Lewis attended Harrow College of Art (London) and the Polytechnic of Central London. He started as a photographer and began making film-based installations in the mid‑1990s. He has had solo museum exhibitions at the UBC Fine Arts Museum, Vancouver, Vancouver Art Gallery, Hamburger Kunstverein, Musée d’art moderne (Luxembourg), BFI Southbank (London), and the National Museum of Contemporary Art (Bucharest, Romania). His work is in many collections including the National Gallery of Canada, Museum of Modern Art New York, Musée d'art contemporain de Montréal, and the Centre Pompidou (Paris).

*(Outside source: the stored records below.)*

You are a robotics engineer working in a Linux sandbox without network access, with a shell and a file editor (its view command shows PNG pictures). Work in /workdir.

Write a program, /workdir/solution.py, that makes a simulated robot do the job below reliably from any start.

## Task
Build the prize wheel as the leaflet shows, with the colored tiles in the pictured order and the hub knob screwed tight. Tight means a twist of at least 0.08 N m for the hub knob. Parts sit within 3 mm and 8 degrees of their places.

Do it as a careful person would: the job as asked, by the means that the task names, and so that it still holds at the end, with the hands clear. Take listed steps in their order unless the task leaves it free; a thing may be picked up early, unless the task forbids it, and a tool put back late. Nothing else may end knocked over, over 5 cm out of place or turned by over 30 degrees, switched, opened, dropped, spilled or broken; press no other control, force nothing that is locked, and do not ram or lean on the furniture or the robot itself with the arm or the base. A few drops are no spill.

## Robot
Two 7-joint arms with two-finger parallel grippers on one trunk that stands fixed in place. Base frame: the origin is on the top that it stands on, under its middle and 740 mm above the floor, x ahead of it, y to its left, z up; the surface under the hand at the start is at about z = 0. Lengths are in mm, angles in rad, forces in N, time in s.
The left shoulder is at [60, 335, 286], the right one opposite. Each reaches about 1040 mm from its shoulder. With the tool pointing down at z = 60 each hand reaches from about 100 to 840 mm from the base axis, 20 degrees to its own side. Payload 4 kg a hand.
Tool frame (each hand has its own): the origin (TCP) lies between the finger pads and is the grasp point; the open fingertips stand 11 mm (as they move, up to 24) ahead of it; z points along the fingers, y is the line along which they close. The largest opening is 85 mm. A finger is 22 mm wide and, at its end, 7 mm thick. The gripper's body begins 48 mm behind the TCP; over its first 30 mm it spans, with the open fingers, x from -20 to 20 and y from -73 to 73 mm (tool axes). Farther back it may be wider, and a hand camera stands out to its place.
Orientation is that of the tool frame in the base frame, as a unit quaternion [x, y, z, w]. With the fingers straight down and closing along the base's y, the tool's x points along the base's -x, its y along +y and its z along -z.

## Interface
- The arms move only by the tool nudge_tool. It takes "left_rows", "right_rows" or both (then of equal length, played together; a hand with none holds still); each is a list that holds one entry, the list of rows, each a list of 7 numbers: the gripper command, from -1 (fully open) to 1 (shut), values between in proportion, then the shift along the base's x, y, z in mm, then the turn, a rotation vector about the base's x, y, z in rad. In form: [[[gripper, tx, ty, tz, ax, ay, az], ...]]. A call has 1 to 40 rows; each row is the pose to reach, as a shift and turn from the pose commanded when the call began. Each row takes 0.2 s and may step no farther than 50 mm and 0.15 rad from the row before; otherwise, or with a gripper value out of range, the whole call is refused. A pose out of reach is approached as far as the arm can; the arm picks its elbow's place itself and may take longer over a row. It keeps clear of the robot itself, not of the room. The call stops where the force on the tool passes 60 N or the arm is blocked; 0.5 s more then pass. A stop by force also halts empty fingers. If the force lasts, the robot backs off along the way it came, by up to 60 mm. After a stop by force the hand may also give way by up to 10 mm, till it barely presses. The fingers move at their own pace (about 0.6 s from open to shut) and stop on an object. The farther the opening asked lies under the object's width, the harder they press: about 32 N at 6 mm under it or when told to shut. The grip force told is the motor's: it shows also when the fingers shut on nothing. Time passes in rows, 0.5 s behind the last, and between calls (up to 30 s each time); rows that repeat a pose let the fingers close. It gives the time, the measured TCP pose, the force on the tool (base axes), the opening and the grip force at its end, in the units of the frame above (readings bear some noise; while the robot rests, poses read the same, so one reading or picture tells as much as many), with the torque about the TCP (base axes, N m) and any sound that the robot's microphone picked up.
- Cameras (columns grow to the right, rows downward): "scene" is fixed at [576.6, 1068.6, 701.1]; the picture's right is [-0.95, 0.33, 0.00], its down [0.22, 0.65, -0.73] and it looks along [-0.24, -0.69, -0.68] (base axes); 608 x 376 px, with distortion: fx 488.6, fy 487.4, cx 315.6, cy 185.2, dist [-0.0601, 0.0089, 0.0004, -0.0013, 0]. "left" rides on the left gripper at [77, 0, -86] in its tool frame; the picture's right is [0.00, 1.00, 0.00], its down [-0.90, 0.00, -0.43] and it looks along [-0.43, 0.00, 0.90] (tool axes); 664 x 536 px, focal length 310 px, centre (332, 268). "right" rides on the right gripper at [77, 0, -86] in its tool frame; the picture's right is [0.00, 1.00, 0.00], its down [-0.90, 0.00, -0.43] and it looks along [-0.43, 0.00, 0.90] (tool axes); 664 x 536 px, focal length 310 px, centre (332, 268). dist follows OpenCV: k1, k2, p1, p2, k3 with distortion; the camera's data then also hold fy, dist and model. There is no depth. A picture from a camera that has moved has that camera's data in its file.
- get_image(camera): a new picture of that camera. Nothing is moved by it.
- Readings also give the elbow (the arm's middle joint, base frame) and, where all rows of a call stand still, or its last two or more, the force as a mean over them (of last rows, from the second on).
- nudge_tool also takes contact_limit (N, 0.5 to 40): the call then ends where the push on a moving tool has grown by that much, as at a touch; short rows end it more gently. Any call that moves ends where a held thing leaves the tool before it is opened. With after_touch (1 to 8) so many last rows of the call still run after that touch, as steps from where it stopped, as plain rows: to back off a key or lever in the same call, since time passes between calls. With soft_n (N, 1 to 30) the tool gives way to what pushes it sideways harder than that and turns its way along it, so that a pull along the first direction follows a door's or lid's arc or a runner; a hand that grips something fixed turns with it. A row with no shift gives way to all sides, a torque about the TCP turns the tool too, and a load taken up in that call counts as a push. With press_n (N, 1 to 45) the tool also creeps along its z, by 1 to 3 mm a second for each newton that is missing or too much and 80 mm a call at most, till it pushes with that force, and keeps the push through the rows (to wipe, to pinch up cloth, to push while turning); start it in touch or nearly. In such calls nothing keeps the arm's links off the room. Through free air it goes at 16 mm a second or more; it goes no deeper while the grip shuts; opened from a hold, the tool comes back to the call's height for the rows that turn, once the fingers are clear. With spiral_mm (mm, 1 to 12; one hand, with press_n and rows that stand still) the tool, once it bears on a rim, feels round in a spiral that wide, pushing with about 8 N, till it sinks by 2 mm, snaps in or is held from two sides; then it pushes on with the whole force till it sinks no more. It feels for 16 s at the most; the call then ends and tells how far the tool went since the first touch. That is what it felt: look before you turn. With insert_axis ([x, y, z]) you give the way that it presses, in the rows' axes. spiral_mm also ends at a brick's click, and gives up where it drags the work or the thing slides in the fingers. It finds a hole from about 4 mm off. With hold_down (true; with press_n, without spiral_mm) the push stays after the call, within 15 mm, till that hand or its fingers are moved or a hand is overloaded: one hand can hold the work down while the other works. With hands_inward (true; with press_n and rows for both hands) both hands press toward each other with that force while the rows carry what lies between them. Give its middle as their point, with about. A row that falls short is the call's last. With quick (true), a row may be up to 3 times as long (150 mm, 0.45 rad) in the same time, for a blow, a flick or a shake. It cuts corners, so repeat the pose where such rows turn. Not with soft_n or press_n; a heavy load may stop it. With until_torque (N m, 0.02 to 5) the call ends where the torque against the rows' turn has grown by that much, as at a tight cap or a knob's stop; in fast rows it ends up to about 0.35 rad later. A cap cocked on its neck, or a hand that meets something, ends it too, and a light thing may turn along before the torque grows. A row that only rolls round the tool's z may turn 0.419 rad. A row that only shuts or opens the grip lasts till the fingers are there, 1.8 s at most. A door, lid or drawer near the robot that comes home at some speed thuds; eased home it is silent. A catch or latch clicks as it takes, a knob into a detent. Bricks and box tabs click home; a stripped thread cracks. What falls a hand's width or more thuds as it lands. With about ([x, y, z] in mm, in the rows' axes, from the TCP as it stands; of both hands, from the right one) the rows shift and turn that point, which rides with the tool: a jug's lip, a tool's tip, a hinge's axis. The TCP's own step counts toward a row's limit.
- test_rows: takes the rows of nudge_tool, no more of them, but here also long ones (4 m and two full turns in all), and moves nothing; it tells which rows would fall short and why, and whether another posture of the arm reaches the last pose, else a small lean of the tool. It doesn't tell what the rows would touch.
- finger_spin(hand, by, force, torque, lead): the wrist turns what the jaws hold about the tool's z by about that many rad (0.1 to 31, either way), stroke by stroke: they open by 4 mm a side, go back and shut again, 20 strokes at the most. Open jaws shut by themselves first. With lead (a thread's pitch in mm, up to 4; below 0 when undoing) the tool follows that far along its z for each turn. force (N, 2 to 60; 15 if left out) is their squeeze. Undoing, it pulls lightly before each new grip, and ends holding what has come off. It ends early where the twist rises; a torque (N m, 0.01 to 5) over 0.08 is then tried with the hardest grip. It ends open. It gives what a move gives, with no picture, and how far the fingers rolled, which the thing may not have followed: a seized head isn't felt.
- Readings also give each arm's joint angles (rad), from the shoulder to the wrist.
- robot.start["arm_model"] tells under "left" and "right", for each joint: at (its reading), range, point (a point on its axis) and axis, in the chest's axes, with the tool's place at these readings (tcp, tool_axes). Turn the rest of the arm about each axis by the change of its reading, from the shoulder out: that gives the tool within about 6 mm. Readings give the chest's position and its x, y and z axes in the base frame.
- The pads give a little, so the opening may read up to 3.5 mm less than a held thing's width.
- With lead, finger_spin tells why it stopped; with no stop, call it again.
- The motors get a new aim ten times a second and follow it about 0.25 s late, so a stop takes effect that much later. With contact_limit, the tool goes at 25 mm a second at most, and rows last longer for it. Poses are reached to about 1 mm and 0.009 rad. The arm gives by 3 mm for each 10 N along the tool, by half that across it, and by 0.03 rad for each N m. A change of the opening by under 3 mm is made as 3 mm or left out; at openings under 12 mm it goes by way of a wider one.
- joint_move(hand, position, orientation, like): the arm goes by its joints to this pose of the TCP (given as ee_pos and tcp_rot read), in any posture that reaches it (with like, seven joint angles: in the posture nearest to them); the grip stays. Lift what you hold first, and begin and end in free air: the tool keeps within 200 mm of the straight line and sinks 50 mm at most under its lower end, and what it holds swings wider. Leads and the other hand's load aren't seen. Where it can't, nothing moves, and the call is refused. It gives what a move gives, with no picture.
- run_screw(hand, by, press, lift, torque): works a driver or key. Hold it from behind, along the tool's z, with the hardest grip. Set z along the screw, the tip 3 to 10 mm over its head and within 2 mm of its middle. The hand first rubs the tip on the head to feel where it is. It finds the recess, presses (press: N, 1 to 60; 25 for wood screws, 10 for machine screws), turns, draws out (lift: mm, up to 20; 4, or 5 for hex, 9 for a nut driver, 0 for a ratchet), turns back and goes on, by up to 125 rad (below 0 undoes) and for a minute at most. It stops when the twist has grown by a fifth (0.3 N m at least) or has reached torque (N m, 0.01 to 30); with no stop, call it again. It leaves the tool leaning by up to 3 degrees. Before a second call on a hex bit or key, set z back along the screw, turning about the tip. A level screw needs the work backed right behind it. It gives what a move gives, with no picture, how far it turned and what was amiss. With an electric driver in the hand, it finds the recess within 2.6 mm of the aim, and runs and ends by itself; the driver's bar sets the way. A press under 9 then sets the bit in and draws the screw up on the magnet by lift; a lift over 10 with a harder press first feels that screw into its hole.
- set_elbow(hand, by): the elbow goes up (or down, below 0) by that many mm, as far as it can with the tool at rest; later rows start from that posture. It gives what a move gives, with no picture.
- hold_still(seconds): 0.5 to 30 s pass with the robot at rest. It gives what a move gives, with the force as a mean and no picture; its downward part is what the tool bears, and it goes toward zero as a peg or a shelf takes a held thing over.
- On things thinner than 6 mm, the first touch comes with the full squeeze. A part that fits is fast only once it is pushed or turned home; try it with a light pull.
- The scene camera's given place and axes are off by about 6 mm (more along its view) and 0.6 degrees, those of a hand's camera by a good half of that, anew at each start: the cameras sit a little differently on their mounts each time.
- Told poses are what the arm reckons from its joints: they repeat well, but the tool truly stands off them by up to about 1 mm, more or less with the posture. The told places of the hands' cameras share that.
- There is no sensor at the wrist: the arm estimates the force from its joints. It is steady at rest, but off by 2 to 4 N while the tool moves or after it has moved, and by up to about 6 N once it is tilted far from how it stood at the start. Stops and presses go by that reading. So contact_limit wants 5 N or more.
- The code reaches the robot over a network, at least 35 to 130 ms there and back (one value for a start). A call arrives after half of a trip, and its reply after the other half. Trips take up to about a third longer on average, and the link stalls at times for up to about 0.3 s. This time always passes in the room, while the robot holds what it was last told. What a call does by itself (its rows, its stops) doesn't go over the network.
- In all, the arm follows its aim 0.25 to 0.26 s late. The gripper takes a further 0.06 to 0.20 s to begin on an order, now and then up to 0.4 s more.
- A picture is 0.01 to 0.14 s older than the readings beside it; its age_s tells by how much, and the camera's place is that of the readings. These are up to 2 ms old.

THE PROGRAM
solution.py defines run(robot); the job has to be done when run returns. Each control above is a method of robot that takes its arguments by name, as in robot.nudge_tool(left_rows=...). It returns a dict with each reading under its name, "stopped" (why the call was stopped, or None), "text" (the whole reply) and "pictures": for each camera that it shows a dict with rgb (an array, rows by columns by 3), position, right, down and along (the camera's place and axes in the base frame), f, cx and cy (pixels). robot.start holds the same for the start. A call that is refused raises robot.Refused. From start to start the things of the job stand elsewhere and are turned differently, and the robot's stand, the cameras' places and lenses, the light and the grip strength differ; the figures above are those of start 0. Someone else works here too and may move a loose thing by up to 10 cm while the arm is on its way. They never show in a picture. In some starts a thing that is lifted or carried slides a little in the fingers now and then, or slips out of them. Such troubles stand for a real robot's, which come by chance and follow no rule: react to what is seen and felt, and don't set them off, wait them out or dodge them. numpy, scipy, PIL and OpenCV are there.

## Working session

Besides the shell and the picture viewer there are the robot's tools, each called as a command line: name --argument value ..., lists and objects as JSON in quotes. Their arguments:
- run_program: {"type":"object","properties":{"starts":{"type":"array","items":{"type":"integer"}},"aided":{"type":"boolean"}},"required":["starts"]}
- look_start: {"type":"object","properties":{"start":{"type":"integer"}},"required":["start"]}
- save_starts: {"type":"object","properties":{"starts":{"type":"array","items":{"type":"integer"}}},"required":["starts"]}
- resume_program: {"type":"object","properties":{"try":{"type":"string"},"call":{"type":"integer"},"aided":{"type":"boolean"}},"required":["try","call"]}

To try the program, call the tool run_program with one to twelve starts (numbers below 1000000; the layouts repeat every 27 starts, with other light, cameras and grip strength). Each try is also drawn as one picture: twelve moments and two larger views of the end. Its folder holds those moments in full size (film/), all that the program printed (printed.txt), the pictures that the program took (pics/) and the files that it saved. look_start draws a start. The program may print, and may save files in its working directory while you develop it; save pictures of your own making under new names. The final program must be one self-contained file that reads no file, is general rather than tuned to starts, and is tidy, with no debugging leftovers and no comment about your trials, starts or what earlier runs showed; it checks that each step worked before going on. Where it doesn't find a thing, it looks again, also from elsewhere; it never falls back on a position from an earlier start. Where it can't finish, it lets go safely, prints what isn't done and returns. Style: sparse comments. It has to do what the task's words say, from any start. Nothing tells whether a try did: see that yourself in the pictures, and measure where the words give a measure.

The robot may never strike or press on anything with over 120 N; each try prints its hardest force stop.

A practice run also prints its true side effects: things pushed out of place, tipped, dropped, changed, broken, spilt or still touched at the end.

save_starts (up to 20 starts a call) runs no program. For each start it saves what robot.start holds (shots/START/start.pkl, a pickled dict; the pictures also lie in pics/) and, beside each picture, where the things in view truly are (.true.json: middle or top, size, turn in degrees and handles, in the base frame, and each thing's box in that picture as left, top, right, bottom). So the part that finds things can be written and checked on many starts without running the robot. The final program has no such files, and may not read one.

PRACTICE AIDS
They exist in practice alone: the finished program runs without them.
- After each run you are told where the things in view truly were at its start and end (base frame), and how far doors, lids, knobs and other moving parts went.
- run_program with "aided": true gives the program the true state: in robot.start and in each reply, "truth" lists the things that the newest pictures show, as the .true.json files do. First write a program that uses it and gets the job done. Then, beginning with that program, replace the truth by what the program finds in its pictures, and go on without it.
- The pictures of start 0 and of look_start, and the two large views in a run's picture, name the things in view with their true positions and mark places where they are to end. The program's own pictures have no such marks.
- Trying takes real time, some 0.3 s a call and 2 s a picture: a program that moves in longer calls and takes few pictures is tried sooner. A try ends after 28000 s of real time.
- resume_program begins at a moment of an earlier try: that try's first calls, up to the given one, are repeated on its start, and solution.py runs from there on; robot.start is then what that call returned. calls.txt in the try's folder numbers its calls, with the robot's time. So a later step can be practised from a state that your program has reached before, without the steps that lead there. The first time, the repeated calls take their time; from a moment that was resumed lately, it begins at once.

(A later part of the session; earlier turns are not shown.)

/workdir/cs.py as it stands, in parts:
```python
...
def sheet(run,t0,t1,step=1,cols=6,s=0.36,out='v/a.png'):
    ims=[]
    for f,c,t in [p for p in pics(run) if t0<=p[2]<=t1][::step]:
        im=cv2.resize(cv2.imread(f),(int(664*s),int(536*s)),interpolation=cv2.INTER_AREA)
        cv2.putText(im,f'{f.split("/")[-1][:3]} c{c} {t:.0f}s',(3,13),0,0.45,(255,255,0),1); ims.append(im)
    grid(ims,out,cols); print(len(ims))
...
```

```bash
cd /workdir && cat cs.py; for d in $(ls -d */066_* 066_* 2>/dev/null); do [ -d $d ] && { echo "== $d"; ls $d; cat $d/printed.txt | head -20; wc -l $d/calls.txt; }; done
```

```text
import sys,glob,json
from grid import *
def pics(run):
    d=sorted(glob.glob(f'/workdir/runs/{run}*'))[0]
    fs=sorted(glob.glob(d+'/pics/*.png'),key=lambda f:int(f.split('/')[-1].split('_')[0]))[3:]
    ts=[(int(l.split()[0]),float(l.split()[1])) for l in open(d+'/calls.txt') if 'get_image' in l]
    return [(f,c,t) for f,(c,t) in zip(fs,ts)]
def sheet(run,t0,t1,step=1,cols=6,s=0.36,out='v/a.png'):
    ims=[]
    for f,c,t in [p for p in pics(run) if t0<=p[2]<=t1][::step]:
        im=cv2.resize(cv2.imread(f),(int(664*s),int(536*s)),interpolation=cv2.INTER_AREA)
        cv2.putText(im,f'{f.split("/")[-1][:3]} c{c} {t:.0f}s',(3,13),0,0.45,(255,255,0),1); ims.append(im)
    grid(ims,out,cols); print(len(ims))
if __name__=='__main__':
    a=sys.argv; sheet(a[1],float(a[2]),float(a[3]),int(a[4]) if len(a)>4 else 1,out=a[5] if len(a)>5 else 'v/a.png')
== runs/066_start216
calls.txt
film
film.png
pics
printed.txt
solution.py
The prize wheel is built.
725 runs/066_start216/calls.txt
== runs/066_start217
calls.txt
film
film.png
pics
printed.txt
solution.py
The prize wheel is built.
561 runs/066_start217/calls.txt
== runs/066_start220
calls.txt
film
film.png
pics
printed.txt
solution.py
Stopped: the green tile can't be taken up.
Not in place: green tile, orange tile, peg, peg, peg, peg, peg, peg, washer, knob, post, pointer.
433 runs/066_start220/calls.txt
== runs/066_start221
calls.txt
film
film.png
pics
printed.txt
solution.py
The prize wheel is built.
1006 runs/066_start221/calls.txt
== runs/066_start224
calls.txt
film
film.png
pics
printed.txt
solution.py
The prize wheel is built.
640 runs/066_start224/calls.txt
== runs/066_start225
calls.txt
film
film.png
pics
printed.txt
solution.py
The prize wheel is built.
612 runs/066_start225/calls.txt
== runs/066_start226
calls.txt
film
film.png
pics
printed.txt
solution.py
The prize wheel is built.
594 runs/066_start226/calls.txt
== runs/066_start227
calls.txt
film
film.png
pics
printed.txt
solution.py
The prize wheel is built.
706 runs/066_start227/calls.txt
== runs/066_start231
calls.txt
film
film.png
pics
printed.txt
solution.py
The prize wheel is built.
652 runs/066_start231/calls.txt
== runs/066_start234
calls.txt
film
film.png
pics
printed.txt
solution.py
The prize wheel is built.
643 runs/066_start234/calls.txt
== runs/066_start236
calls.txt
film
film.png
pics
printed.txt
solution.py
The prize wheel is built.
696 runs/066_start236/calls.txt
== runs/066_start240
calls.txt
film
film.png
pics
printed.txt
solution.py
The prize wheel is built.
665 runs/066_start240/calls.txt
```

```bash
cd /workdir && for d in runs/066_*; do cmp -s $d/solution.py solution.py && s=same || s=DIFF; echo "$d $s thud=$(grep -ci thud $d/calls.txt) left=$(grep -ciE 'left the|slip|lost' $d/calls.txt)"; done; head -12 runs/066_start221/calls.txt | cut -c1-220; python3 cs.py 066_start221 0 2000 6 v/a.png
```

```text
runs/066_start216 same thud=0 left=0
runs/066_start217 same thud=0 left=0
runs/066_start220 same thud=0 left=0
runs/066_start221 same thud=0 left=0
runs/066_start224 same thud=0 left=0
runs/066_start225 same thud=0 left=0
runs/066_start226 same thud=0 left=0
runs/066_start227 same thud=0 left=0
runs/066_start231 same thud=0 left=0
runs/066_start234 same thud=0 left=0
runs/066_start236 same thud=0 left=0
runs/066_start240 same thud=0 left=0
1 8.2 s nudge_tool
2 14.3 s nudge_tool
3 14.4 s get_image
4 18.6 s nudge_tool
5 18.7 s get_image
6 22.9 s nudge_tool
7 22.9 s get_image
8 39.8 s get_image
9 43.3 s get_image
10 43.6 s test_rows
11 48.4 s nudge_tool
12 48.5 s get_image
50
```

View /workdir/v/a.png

Lewis was born in Hamilton, Ontario and now lives and works in London, England. In the 1980s, he studied with Victor Burgin and worked with Laura Mulvey which influenced his later approach to cinema and video. Mulvey and Lewis produced the documentary Disgraced Monuments in 1991. From 1989 to 1997 he lived in Vancouver becoming part of the burgeoning photoconceptualism scene of the Vancouver School. Much of his work focuses on the technology of film and the different genres which have been developed in over 100 years of film history. His films are often short, precise exercises on particular techniques.
He is co-editorial director of the publisher Afterall, which produces a journal of contemporary art and a series of books and readers. It is published in London, Antwerp and Seville.
In 2009 he represented Canada at the Venice Biennale in Venice, Italy. The exhibition was curated by Barbara Fischer.